Ne usciremo vincitori? Solo per aver trovato il colpevole dei delitti? O dietro a quest’opera si nasconde un messaggio che il nostro territorio grida e ci sussurra, attraverso un libro ed un film che parlano tanto di Treviso, quanto di ogni zona sfruttata e abusata?
La risposta la dovremo cercare tra le righe, facendo venire a galla quell’ispirazione da detective che è in ognuno di noi mentre leggiamo o guardiamo un giallo avvincente.
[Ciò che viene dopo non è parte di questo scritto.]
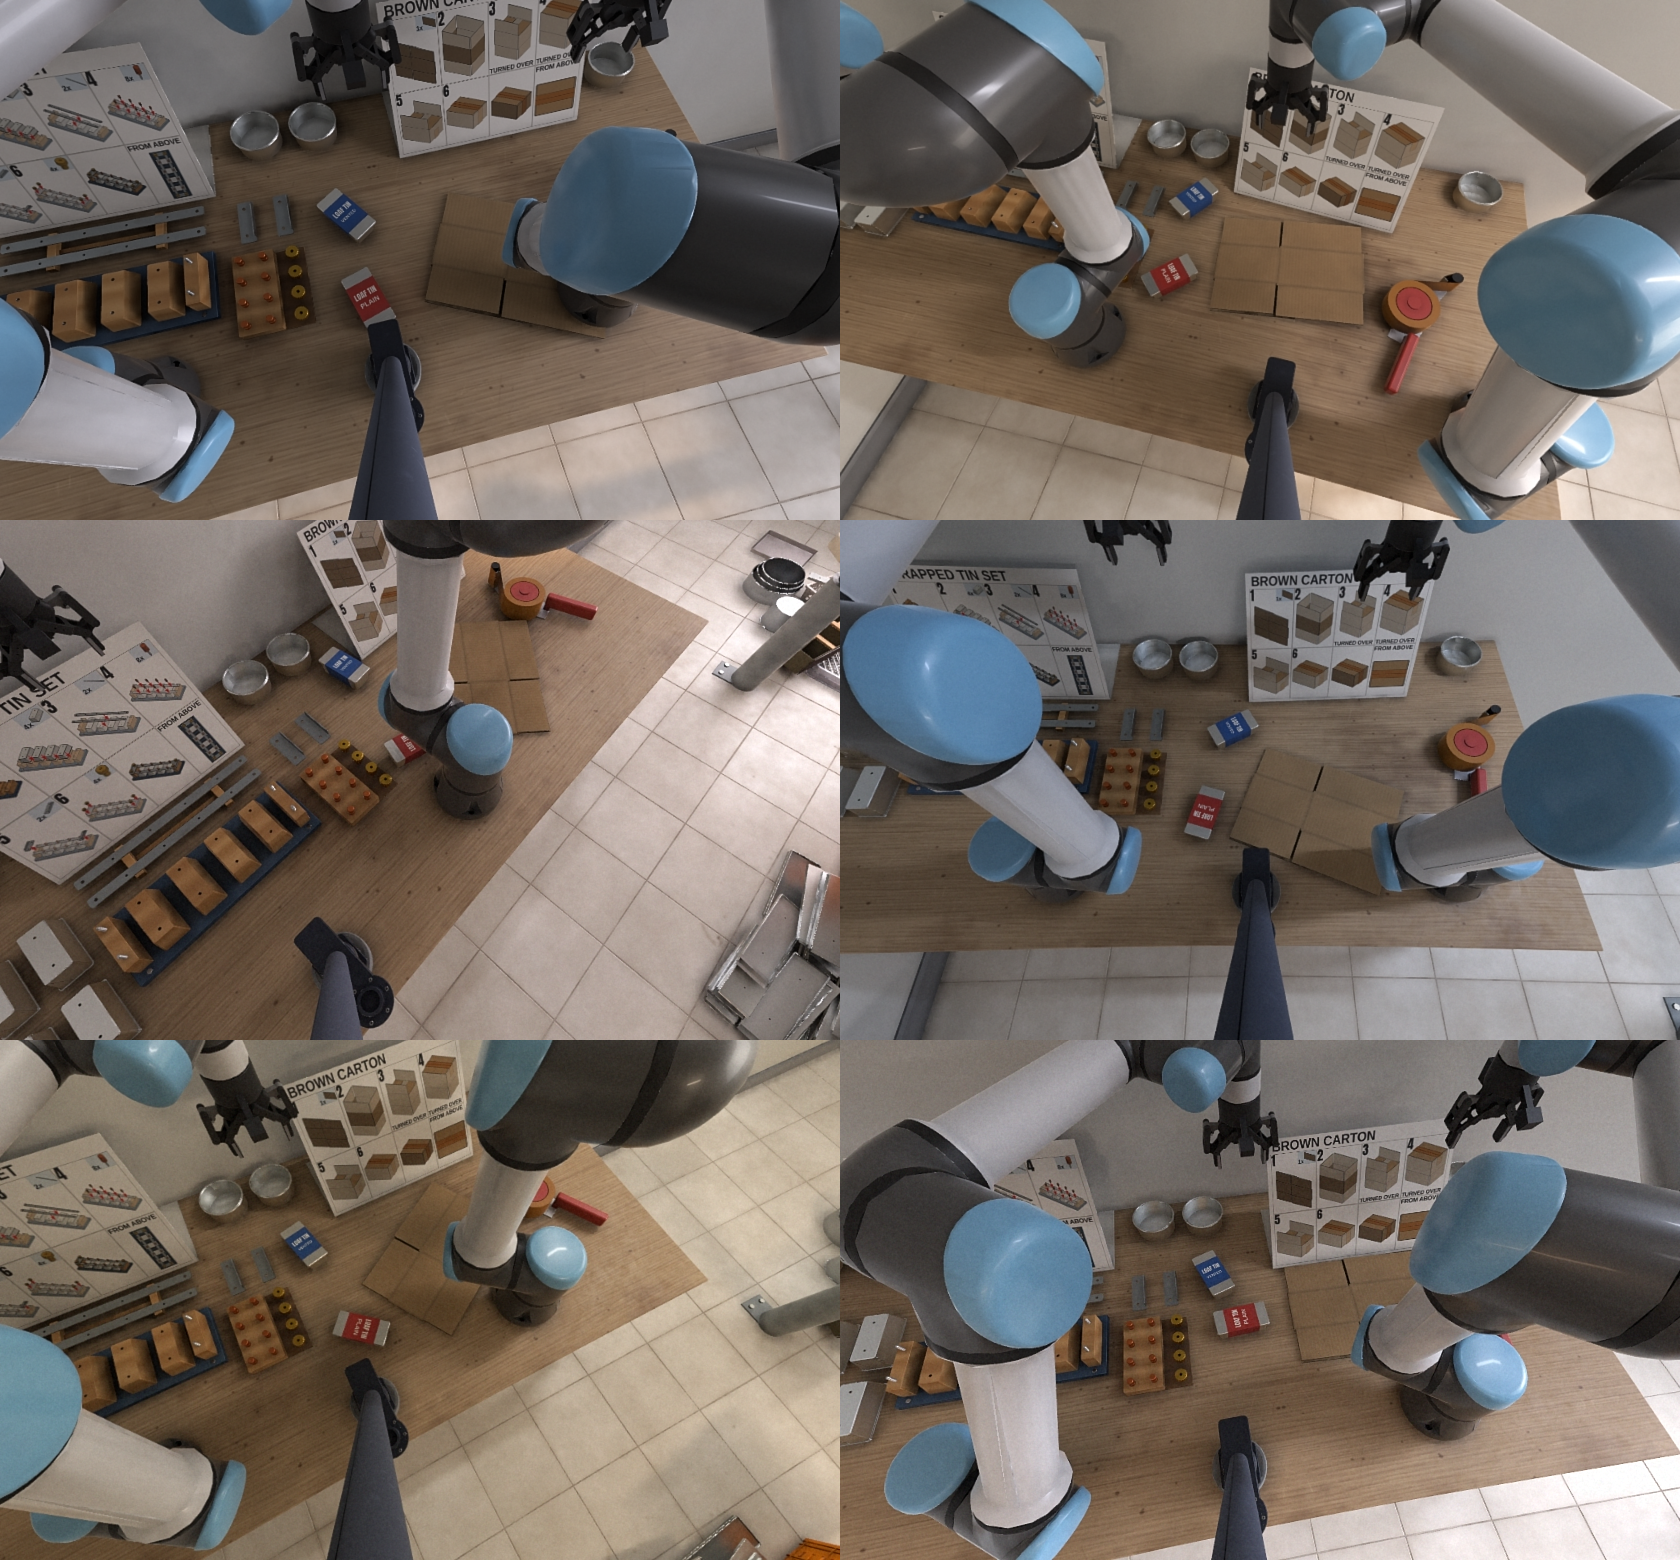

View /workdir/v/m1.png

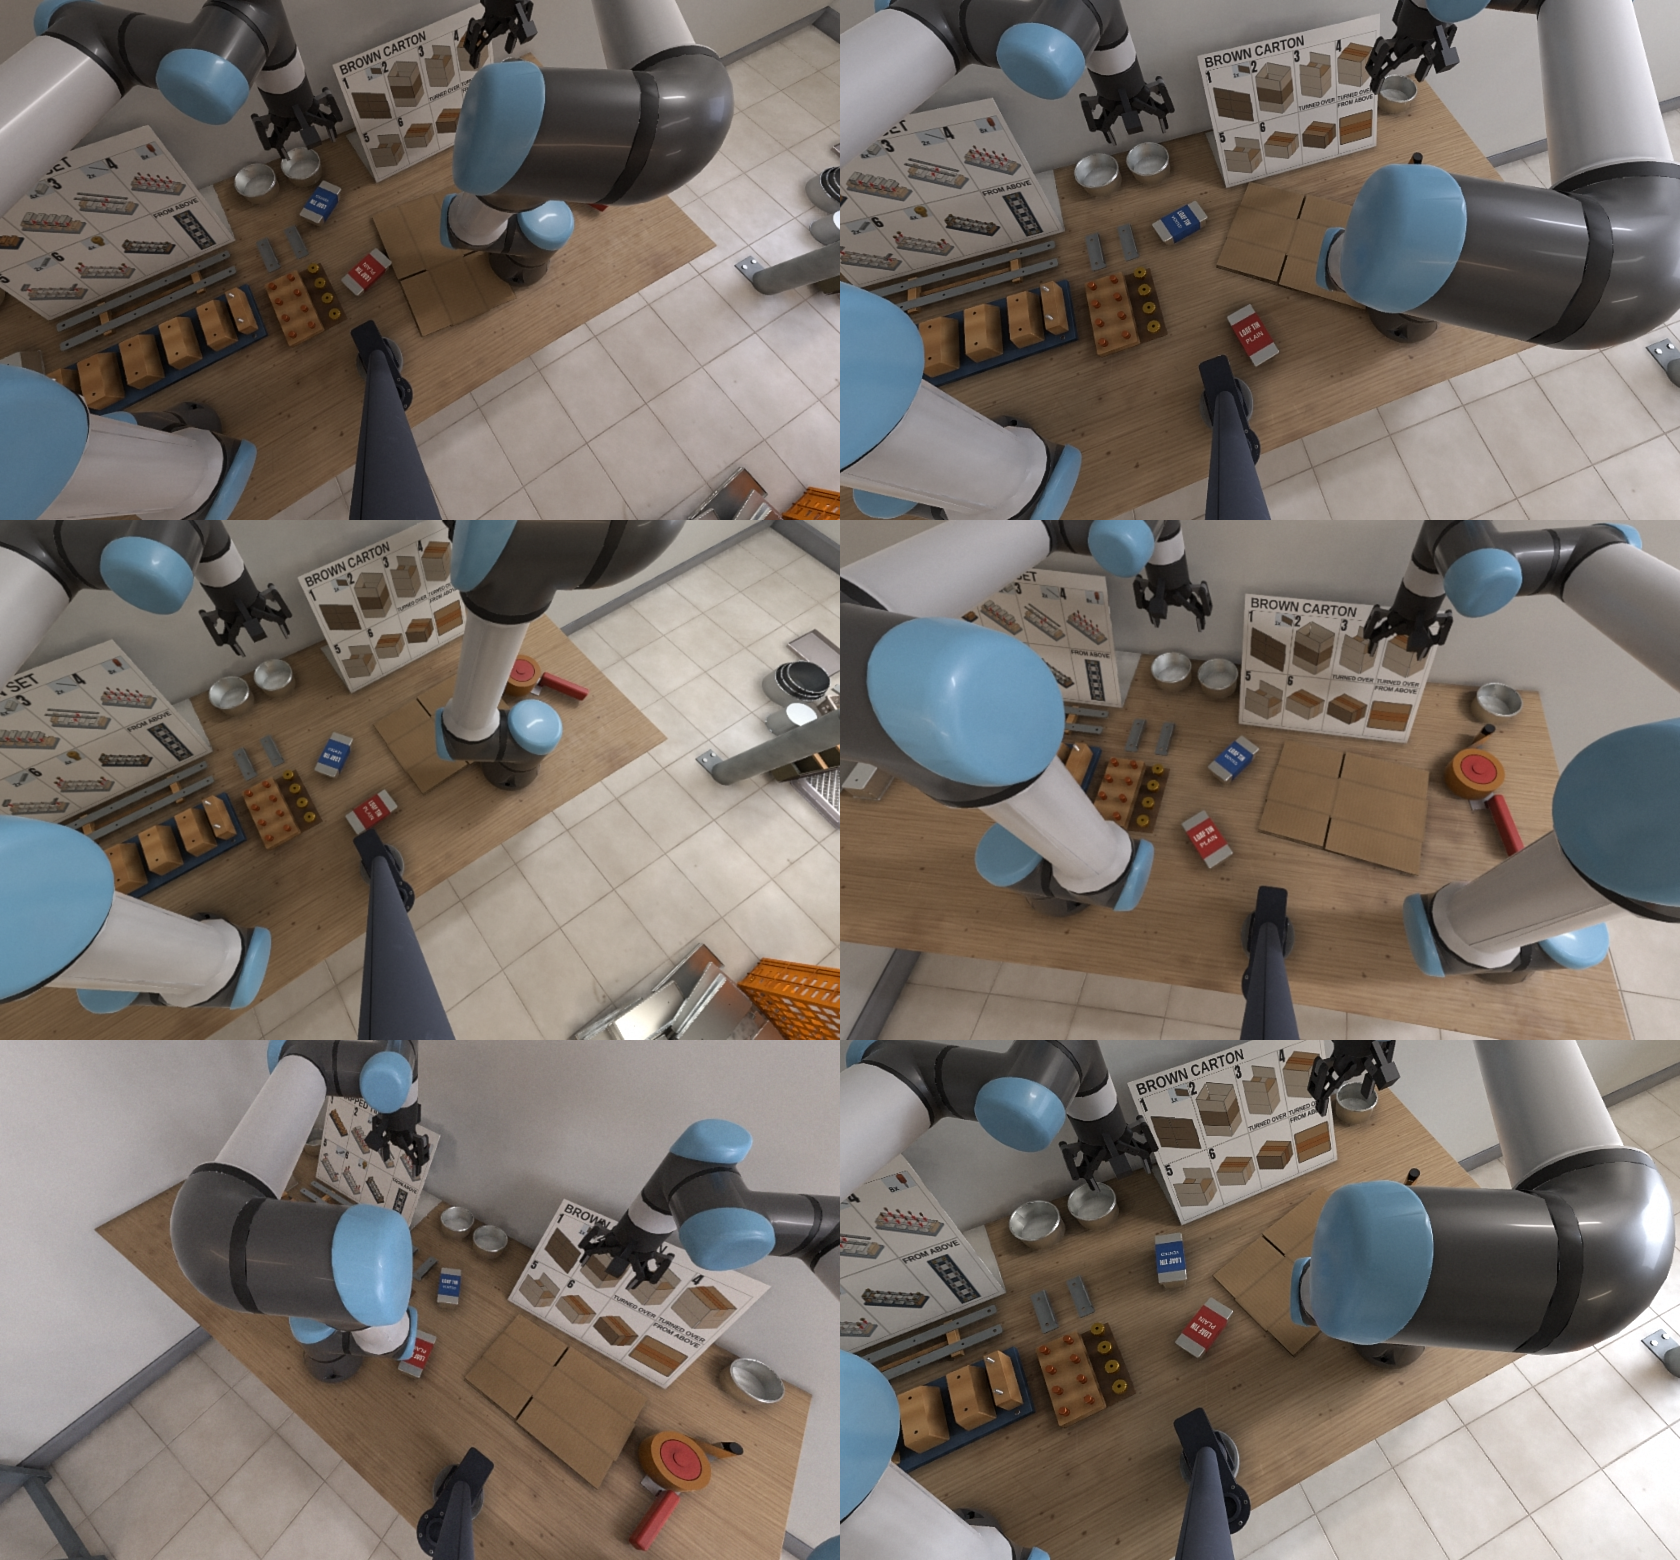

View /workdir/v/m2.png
Siamo quindi andati a intervistare l’autore e il regista per raccogliere altri indizi.
Buona lettura!
Reshoring: un concetto nuovo che si sta sviluppando nel panorama lavorativo e che prevede il ritorno in patria dei processi produttivi delle aziende che invece avevano cercato la loro fortuna all’estero. Finché c’è prosecco c’è speranza sembra che abbia introdotto questo concetto anche nel mondo dell’arte letteraria e cinematografica. Tornare nel proprio territorio e farne terreno di attività lavorativa. Sfruttare le nostre risorse locali per fare la differenza rispetto al resto.
Questa può essere una chiave di lettura della scelta di aver ambientato la trama del romanzo e quindi del film su questo territorio?
AP – In realtà il romanzo è del 2010 ed era già ambientato nelle colline trevigiane, da cui provengo, e dove abbiamo girato il film. Però sicuramente c’è stata una forte e intima mia energia alla base del desiderio che mi ha spinto a cercare un romanzo che parlasse “di casa mia”, arrivando al libro di Fulvio Ervas.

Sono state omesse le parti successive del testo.